The wording of this S. 3 (d) are as follows:

(d) Whereby any person acting on behalf of an owner or seller in
connection with the formation or conclusion of a hire‐purchase or
credit‐sale agreement is treated as or deemed to be the agent of
the hirer or buyer

Terms which relieve the owner from Liability Occasioned from a Breach of the Agreement by his Agent.

This is provided for by the provision of S. 3 (e) of the Hire Purchase Act. This provision is complementary to the provision of S. 3 (d) and prevents the owner from inserting any clause that would make him escape liability due to a breach of condition or warranty by anyone acting ion is behalf.

In the case of Campbell Discount Co Ltd vs. Gall[1], there was a clause of such nature. The English court in using the provision of the English Act of 1968[2] rendered such clause null and void.

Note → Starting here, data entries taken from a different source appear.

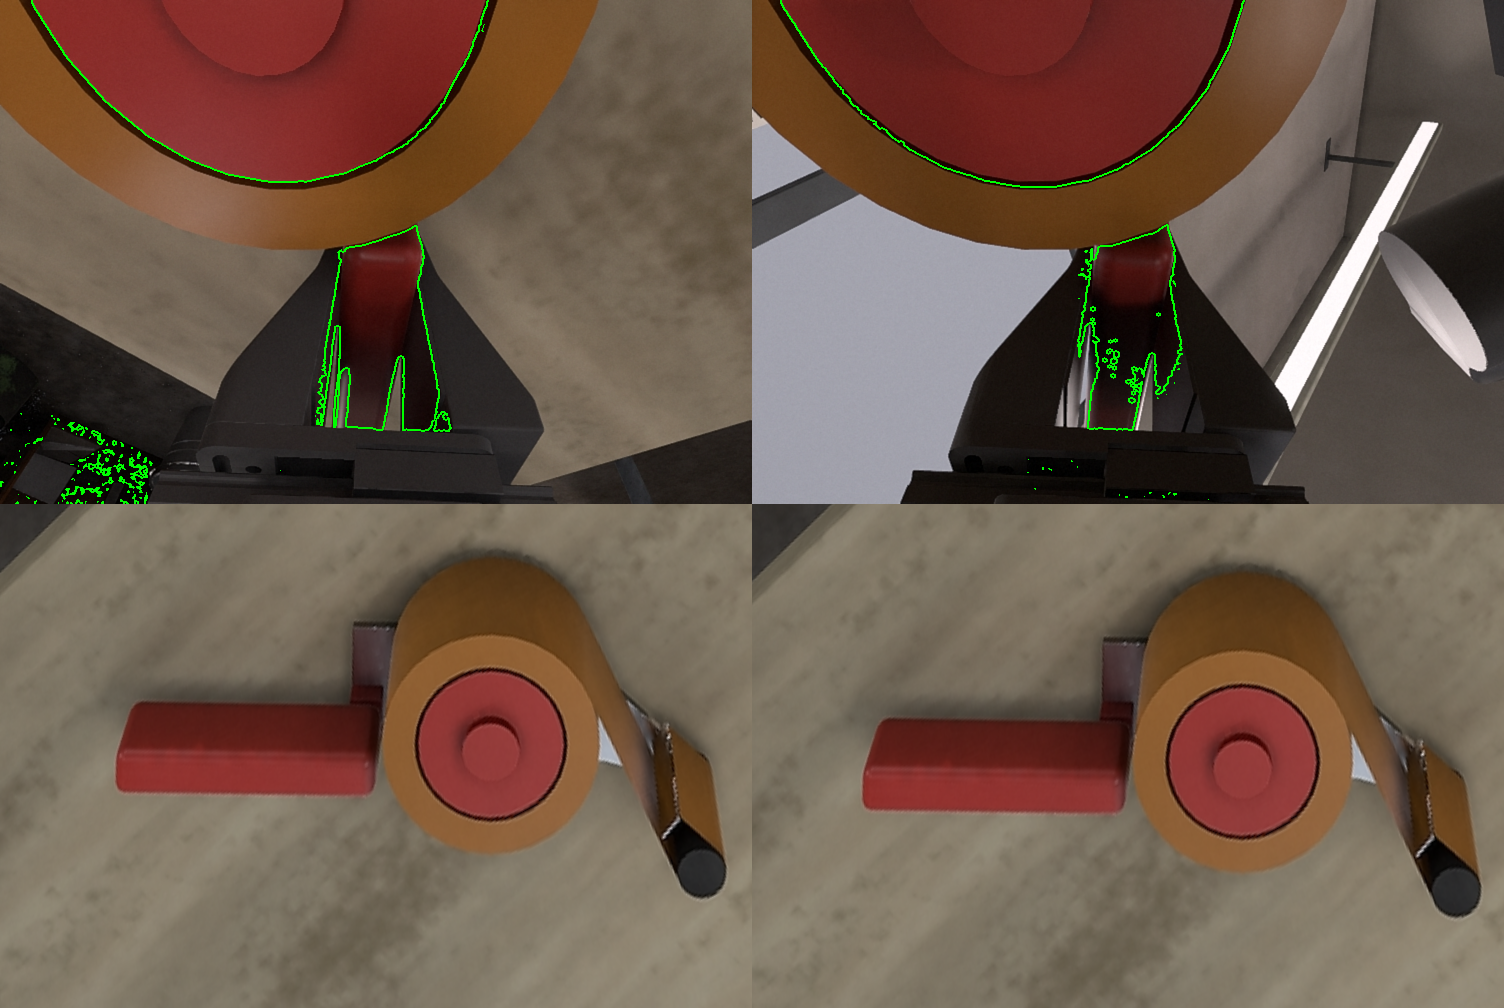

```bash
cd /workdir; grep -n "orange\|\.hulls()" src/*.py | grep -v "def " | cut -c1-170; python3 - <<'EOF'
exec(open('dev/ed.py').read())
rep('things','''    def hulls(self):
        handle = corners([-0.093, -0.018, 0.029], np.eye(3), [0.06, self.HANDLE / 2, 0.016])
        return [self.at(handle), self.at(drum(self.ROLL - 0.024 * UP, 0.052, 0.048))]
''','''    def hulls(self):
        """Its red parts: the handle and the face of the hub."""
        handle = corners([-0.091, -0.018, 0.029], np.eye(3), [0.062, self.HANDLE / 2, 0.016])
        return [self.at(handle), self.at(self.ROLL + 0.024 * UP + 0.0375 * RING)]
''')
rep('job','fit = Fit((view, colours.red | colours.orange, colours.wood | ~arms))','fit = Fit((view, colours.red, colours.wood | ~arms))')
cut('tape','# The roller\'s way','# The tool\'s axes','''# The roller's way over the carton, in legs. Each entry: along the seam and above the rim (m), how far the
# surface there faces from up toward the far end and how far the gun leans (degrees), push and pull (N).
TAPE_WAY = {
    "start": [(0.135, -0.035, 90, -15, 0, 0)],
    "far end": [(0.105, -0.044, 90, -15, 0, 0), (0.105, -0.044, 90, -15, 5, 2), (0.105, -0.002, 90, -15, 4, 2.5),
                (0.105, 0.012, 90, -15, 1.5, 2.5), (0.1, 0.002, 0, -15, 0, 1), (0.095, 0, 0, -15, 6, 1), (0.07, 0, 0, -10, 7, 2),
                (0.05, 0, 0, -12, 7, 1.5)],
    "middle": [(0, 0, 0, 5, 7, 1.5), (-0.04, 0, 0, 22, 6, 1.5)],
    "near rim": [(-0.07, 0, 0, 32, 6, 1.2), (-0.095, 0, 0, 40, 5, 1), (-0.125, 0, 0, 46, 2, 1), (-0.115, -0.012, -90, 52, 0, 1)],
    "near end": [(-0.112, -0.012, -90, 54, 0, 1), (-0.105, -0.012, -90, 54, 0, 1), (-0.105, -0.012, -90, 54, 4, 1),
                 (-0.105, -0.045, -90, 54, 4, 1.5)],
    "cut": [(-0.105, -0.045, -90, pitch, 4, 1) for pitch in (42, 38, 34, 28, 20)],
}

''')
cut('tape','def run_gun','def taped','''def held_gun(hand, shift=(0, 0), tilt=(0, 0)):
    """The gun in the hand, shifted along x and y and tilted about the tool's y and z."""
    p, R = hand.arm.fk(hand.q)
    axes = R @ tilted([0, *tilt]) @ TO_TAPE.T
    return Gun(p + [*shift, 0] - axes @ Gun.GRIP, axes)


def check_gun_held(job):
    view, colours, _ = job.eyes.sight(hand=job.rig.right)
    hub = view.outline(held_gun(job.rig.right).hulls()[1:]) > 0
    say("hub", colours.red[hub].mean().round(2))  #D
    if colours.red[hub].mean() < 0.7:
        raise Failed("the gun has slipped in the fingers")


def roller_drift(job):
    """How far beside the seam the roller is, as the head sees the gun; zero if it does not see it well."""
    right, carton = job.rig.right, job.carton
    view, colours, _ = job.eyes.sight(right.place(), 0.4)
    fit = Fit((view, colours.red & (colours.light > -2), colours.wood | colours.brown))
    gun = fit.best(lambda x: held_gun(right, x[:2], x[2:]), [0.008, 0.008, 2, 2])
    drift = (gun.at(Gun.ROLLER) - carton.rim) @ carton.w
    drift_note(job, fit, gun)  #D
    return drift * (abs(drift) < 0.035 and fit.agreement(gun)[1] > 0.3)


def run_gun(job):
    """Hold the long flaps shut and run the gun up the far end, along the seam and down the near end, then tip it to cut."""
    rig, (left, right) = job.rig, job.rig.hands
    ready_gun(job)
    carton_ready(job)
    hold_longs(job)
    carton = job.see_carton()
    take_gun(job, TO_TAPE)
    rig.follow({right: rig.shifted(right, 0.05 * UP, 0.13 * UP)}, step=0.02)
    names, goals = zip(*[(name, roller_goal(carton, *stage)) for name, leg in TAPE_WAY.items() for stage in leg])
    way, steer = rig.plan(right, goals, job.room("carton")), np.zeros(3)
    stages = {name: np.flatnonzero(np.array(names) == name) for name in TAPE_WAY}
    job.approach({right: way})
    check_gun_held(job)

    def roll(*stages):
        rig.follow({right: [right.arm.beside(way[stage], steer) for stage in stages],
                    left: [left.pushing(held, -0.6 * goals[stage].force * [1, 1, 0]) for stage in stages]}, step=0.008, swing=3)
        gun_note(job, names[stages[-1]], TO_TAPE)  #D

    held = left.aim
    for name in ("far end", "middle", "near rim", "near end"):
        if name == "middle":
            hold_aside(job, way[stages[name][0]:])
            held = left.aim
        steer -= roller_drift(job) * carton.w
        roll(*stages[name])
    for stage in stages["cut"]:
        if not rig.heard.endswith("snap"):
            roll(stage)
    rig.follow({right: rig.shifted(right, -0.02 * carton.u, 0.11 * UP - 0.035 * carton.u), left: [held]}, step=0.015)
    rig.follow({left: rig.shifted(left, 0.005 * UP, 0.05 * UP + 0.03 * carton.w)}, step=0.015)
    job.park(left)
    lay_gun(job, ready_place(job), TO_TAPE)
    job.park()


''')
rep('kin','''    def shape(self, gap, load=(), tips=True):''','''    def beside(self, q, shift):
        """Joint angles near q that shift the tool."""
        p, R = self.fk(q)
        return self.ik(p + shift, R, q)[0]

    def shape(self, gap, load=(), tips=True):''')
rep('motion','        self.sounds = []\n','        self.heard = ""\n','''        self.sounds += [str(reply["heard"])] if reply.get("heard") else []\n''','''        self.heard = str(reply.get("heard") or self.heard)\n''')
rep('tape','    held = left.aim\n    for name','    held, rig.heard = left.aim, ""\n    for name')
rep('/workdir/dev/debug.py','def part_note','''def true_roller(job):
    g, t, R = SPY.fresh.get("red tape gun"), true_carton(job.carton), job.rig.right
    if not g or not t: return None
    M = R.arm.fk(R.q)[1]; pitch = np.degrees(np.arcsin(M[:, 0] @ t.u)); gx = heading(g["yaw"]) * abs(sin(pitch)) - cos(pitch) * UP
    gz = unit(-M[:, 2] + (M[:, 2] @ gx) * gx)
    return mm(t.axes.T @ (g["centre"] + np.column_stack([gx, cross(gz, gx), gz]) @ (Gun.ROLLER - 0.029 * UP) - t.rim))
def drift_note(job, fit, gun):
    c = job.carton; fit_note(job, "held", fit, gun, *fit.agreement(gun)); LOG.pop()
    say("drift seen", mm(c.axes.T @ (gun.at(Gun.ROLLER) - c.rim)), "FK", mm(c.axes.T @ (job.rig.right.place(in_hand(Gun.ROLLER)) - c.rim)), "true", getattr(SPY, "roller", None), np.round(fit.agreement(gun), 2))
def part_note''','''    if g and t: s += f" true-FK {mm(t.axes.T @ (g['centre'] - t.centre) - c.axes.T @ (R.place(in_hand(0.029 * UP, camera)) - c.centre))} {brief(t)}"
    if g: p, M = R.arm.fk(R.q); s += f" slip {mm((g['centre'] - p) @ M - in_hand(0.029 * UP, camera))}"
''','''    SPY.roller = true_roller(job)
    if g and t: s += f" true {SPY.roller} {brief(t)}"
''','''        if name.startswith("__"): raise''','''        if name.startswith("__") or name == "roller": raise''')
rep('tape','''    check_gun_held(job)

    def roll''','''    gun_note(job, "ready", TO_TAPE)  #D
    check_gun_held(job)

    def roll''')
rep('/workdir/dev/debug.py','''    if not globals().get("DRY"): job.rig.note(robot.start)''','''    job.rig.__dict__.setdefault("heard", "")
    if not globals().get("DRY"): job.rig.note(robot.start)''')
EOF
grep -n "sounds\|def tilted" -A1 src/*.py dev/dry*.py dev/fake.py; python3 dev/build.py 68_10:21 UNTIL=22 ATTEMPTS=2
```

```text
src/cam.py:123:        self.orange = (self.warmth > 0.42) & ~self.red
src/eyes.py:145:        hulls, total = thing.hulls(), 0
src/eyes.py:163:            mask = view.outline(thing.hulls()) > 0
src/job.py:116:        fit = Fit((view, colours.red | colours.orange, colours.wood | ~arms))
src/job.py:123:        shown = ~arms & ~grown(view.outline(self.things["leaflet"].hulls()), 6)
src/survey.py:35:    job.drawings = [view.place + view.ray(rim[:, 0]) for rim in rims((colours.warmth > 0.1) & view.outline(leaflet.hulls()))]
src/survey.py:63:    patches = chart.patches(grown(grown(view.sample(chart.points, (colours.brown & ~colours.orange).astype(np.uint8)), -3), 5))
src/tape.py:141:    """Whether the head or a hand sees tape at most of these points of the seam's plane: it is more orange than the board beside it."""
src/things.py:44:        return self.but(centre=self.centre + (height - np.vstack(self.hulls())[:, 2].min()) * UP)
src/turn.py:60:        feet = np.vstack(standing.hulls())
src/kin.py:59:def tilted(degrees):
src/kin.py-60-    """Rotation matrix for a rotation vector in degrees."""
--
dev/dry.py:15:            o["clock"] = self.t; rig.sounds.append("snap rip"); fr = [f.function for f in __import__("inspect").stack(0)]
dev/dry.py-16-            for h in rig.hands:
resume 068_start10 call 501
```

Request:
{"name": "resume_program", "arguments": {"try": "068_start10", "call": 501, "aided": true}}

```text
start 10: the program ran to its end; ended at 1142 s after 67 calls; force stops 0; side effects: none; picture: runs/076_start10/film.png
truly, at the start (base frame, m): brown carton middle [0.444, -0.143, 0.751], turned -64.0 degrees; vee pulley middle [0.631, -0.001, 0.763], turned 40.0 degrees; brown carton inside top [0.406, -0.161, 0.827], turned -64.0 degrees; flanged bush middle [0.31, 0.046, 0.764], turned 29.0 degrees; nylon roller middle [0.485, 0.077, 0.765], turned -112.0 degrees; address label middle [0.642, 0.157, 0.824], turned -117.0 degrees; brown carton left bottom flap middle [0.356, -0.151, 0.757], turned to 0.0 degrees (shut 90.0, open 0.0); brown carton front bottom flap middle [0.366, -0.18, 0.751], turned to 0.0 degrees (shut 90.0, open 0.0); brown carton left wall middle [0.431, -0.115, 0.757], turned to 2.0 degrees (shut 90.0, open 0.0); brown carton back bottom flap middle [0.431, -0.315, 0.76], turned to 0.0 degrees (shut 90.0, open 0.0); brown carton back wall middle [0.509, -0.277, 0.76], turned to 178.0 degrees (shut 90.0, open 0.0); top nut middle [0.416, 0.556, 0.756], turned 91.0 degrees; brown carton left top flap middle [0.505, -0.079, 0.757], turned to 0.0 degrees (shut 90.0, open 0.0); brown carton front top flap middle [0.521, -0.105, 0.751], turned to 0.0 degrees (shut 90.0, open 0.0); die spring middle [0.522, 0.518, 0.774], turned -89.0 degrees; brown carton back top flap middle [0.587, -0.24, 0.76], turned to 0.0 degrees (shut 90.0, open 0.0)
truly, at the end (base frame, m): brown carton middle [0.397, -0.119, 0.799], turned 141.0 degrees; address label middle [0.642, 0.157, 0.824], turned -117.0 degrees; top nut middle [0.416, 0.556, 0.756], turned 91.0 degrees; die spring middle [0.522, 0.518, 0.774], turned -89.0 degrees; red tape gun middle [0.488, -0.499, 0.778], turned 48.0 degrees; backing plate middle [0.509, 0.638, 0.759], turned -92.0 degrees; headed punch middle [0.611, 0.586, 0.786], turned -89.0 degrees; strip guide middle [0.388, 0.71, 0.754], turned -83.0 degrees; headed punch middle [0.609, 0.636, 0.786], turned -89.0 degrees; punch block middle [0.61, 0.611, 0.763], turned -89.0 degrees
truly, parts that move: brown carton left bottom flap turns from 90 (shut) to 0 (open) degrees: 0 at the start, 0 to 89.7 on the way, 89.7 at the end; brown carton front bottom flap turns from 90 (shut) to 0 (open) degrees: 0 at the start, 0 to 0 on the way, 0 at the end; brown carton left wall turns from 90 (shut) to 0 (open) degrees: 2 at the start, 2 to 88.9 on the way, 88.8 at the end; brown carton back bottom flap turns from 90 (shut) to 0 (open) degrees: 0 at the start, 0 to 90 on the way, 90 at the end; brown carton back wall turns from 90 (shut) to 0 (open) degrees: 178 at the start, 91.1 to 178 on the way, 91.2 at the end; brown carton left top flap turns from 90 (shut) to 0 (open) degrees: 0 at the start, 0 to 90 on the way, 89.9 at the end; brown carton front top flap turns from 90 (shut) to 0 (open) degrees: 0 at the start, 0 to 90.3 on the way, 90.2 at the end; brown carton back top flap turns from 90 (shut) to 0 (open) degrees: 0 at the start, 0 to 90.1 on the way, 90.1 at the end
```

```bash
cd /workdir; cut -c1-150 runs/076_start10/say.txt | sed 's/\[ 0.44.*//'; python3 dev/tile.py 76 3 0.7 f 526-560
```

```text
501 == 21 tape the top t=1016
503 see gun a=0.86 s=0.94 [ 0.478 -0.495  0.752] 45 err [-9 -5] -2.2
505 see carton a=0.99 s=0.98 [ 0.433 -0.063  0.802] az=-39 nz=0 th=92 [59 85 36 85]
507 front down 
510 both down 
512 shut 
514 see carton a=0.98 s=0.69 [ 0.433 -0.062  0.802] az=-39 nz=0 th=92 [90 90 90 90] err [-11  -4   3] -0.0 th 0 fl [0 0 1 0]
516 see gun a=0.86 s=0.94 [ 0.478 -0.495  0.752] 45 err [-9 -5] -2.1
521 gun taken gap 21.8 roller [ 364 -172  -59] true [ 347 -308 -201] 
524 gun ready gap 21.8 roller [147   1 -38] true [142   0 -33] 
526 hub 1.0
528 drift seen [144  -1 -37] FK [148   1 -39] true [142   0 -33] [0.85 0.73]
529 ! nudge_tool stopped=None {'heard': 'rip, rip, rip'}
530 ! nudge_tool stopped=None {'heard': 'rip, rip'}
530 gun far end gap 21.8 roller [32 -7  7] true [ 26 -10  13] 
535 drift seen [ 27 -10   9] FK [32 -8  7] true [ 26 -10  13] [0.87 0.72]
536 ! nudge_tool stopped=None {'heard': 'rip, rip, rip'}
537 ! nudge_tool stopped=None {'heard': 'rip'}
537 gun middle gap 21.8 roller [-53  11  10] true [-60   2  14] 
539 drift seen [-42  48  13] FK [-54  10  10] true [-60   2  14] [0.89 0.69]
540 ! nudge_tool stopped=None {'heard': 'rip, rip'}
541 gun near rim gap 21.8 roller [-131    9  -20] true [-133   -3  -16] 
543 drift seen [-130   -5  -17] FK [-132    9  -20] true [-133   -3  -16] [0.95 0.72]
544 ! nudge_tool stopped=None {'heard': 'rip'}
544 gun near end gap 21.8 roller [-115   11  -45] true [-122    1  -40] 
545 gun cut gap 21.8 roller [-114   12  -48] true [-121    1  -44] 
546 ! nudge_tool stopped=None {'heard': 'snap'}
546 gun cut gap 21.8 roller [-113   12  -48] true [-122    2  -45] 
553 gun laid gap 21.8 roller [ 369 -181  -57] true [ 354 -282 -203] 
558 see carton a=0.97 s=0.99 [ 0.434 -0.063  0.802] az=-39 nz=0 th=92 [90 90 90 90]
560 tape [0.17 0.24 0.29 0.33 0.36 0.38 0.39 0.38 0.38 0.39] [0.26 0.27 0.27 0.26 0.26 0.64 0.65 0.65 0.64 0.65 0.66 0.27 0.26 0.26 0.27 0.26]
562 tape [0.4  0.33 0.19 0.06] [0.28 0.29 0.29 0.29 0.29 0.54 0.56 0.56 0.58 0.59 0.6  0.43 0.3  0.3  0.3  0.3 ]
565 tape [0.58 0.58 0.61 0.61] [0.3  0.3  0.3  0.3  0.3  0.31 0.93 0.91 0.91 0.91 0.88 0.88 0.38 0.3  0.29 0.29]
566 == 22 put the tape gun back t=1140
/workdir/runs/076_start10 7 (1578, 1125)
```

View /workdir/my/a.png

The exact wording of the provision are as follows:

(e) Whereby an owner or seller is relieved from liability for the acts
or defaults of any person acting on his behalf in connection with
the formation or conclusion of a hire‐purchase or credit‐sale
agreement

Terms Imposing on the Hirer the Services of an Insurer or Repairer

It is a common practice for owners to insert terms in the hire purchase agreement which mandates the hirer to make use of an insurer of the owner’s choice. The provision of S. 3 (f) puts an end to this practice. The wordings of this provision are as follows:

(f) Whereby a hirer or buyer is required to avail himself of the
services, as insurer or repairer or in other capacity whatsoever,
of a person other than a person selected by the hirer or buyer in
the exercise of his unfettered discretion.

References

[1] (1961) 24 MLR

[2] An equivalent provision to S. 3 (e) of the Hire Purchase Act

Author: Olanrewaju Olamide

Olamide is an avid reader who believes that no knowledge is wasted. If he is not surfing the internet, he would be doing something else to get more information, whatever that is.